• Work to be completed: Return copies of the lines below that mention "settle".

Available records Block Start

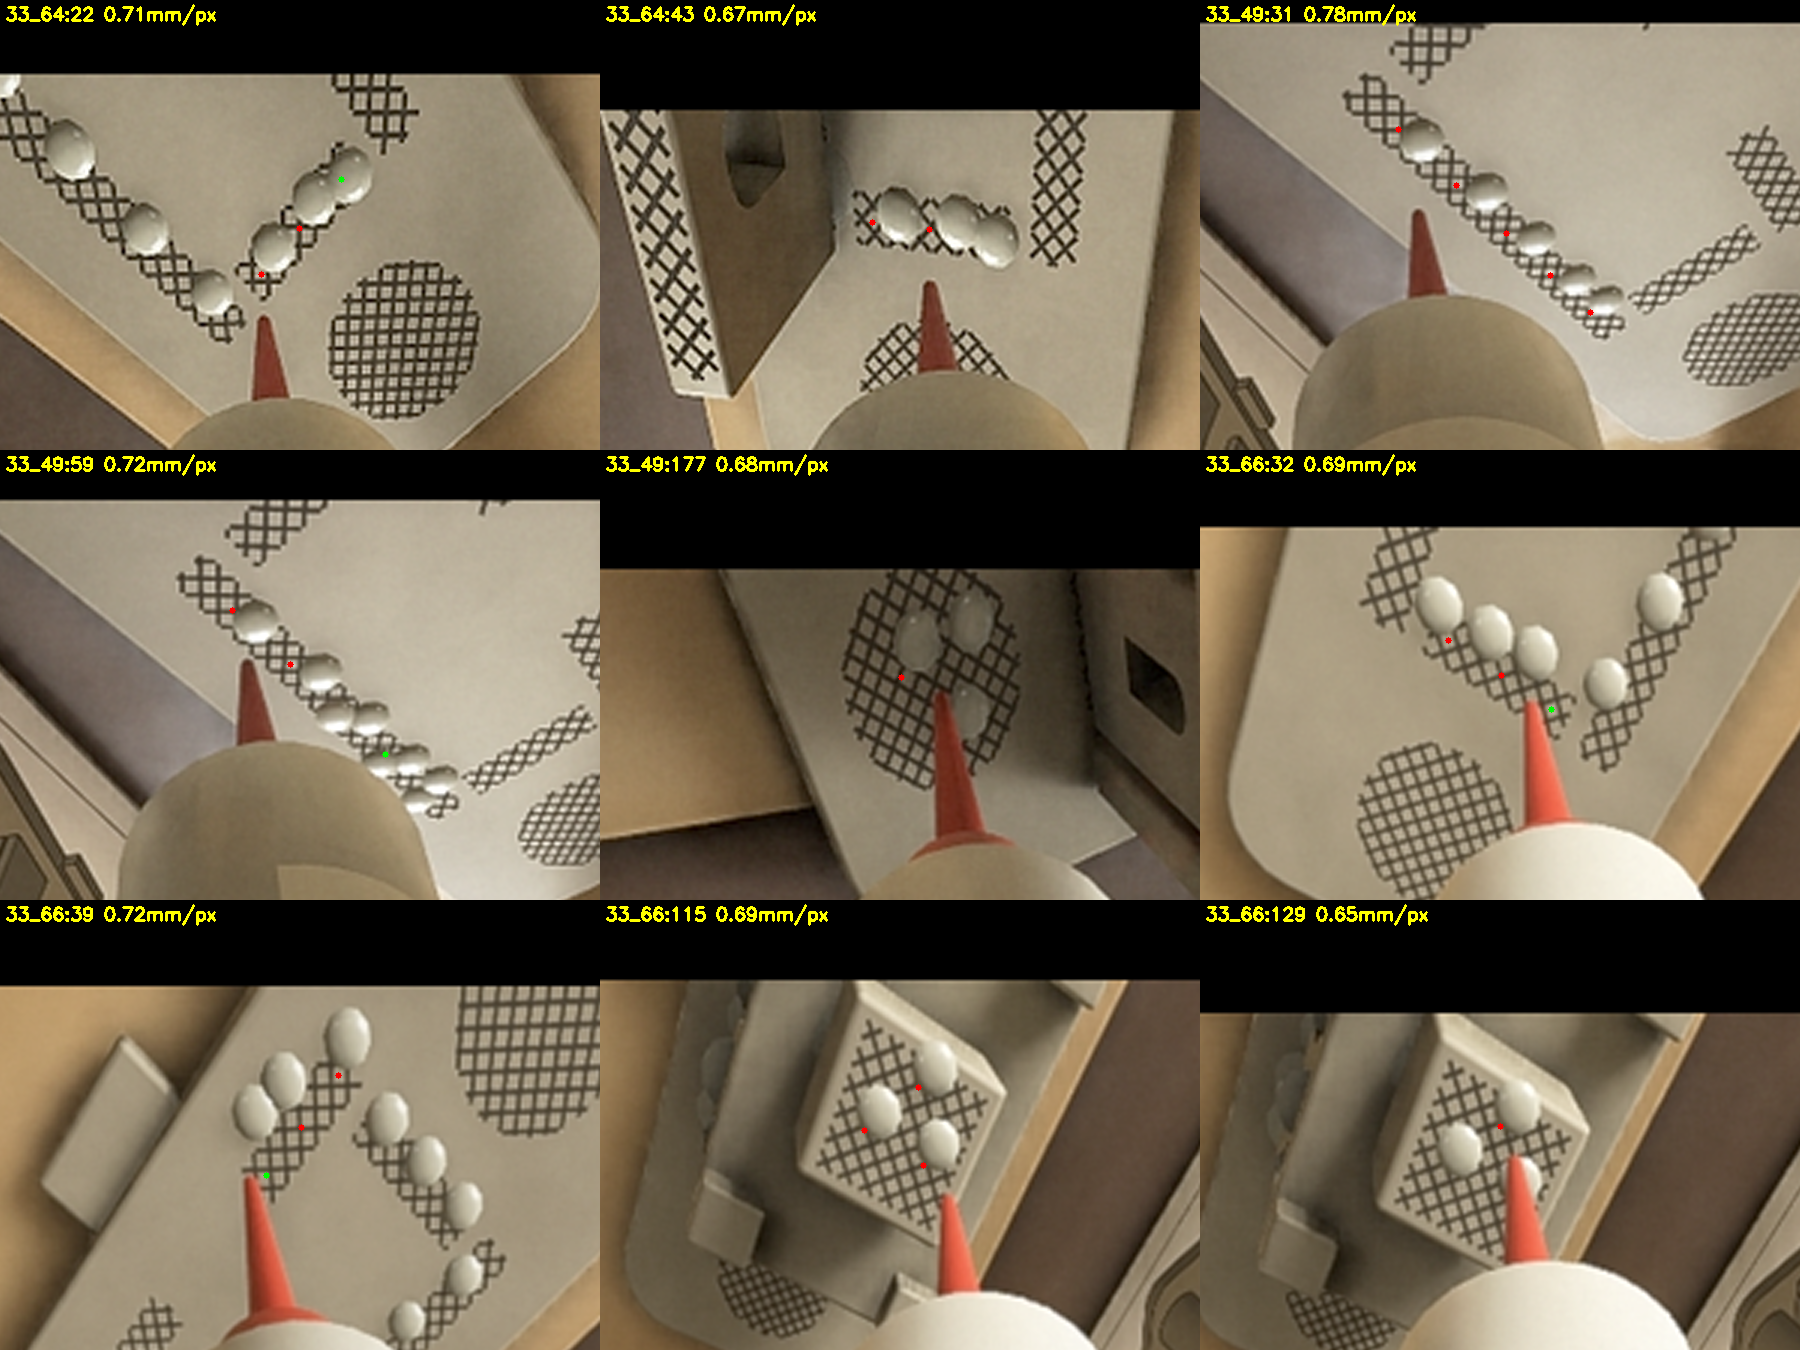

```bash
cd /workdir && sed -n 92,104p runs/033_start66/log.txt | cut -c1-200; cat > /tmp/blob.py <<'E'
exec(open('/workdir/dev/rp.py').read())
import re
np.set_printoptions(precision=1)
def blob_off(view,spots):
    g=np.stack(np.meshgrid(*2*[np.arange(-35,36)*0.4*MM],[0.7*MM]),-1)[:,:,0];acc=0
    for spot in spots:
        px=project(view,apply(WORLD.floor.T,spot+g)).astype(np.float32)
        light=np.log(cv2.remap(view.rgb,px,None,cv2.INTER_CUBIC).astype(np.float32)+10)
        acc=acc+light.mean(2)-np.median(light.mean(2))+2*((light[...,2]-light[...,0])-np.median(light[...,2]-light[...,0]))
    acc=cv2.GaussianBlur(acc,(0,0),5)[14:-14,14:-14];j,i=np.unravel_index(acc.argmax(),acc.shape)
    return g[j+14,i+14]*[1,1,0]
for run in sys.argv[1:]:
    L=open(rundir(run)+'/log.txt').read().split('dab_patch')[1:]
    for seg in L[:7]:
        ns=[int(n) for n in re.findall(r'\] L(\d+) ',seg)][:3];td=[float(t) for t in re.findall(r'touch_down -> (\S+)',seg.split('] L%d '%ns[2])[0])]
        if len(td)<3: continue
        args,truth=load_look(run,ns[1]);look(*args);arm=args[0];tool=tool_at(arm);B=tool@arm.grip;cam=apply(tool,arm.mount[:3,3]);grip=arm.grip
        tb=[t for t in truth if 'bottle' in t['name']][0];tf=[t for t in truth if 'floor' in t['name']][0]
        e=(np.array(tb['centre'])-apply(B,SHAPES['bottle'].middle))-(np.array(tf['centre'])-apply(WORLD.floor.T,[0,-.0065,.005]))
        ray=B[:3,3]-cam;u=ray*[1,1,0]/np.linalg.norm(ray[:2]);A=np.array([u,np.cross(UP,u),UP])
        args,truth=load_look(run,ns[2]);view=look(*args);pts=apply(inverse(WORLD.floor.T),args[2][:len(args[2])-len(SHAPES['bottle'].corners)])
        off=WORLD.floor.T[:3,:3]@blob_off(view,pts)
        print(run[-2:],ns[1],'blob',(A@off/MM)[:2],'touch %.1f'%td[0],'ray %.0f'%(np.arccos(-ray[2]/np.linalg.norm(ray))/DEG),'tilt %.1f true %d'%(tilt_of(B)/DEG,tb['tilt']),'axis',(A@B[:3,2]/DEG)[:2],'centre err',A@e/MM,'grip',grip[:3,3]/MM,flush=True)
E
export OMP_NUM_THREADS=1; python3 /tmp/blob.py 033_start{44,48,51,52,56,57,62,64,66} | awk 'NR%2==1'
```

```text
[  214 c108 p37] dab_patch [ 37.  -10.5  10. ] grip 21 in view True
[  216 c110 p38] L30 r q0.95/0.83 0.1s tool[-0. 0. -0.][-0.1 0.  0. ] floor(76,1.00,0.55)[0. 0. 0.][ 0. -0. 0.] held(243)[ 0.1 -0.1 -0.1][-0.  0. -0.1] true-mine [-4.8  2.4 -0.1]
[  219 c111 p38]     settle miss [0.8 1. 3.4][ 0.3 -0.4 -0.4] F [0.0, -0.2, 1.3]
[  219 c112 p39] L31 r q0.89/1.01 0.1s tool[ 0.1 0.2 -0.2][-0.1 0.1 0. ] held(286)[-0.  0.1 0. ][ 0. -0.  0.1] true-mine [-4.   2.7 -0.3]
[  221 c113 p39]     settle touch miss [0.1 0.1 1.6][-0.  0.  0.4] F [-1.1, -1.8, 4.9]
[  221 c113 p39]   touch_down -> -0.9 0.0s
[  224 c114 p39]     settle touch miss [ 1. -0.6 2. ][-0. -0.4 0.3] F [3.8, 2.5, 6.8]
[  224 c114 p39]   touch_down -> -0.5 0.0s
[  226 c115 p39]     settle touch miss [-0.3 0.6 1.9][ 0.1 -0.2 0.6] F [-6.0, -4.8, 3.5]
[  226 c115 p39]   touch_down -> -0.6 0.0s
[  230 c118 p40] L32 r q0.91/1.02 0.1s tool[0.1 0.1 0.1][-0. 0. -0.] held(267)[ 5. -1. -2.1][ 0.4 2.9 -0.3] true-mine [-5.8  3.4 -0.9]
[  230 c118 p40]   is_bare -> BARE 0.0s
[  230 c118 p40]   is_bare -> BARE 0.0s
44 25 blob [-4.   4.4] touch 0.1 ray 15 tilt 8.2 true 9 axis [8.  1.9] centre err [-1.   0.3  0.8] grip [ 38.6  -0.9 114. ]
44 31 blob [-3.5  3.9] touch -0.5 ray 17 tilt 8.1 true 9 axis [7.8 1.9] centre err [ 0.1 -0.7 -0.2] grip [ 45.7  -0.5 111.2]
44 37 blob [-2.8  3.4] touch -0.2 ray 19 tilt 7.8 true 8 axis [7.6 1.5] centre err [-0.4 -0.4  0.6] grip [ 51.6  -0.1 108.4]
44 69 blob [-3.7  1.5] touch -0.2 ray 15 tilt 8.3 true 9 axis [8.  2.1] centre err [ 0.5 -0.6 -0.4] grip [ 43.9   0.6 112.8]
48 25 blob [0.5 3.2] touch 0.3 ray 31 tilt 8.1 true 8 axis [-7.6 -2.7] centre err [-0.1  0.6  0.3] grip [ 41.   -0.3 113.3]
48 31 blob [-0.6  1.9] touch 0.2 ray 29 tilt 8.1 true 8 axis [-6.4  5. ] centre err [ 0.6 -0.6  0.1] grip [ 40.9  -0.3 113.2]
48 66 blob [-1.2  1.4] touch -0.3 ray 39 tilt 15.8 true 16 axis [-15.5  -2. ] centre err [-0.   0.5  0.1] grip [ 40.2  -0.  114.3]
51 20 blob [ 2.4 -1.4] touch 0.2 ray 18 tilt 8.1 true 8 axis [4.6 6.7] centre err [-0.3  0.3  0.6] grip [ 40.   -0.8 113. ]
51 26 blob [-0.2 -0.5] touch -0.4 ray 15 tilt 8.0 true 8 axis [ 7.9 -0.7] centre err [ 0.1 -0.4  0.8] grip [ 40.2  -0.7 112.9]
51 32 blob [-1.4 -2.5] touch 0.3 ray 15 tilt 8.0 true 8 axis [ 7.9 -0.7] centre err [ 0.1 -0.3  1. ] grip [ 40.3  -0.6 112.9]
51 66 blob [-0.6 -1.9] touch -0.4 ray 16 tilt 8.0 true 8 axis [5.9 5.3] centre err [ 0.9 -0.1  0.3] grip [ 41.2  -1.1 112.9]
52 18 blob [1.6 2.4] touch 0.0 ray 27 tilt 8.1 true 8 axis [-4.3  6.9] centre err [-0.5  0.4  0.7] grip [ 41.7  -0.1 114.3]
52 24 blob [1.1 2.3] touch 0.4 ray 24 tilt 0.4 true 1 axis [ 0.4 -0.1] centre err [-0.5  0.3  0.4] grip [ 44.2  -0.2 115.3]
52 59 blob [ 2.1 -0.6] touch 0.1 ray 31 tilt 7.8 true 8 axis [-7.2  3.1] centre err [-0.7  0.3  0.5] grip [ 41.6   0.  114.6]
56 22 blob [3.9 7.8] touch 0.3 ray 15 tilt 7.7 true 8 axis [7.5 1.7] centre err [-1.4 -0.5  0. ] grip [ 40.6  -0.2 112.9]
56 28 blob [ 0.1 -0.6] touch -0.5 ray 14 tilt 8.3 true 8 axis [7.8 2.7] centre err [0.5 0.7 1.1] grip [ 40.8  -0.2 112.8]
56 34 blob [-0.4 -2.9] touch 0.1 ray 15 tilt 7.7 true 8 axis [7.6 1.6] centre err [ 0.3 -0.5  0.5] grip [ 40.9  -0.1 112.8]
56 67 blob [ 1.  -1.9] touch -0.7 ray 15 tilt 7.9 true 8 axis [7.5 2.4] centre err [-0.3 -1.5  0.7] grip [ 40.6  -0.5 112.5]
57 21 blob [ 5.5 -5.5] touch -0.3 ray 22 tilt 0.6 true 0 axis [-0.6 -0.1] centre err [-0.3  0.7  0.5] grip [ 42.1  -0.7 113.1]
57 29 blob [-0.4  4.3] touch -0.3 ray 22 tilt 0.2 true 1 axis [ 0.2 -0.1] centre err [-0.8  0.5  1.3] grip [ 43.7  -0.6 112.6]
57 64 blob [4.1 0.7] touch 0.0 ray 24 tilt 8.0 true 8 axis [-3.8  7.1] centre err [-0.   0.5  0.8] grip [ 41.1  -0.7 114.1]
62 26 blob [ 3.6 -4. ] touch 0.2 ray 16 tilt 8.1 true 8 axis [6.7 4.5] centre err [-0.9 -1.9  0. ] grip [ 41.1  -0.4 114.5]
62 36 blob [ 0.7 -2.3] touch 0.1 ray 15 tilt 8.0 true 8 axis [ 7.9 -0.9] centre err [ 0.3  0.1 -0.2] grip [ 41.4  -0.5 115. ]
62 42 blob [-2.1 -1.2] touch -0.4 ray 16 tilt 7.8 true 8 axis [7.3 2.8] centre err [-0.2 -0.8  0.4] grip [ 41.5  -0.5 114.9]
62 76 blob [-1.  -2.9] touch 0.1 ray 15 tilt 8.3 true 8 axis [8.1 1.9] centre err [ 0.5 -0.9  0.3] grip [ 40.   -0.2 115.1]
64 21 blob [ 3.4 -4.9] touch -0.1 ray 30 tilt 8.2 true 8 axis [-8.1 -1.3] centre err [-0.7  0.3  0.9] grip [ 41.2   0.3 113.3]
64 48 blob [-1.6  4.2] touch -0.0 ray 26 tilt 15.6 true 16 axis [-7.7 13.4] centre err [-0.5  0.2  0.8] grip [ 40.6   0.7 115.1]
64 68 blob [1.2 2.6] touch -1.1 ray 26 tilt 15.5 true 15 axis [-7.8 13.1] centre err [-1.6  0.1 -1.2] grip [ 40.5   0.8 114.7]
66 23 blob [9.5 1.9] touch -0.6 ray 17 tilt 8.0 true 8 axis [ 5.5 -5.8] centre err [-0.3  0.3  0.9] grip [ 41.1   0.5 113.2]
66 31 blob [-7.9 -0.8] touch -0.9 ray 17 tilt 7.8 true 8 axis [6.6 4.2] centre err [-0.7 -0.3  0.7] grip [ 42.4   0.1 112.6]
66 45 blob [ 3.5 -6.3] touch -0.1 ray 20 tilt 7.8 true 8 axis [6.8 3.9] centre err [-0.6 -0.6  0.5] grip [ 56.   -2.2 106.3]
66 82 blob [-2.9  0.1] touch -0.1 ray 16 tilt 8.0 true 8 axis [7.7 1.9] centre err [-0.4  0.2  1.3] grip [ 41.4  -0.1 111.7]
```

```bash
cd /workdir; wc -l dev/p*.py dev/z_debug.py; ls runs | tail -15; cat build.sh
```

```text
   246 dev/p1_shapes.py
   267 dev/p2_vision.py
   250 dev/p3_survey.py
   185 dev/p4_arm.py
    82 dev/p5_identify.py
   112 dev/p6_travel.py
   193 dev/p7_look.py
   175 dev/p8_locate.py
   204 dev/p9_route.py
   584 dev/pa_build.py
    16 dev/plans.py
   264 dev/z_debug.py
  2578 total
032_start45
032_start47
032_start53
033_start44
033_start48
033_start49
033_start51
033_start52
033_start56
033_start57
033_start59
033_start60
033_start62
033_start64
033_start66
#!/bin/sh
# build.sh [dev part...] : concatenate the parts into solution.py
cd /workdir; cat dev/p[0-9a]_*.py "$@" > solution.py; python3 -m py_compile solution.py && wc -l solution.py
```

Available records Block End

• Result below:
[  219 c111 p38]     settle miss [0.8 1. 3.4][ 0.3 -0.4 -0.4] F [0.0, -0.2, 1.3]
[  221 c113 p39]     settle touch miss [0.1 0.1 1.6][-0.  0.  0.4] F [-1.1, -1.8, 4.9]
[  224 c114 p39]     settle touch miss [ 1. -0.6 2. ][-0. -0.4 0.3] F [3.8, 2.5, 6.8]
[  226 c115 p39]     settle touch miss [-0.3 0.6 1.9][ 0.1 -0.2 0.6] F [-6.0, -4.8, 3.5]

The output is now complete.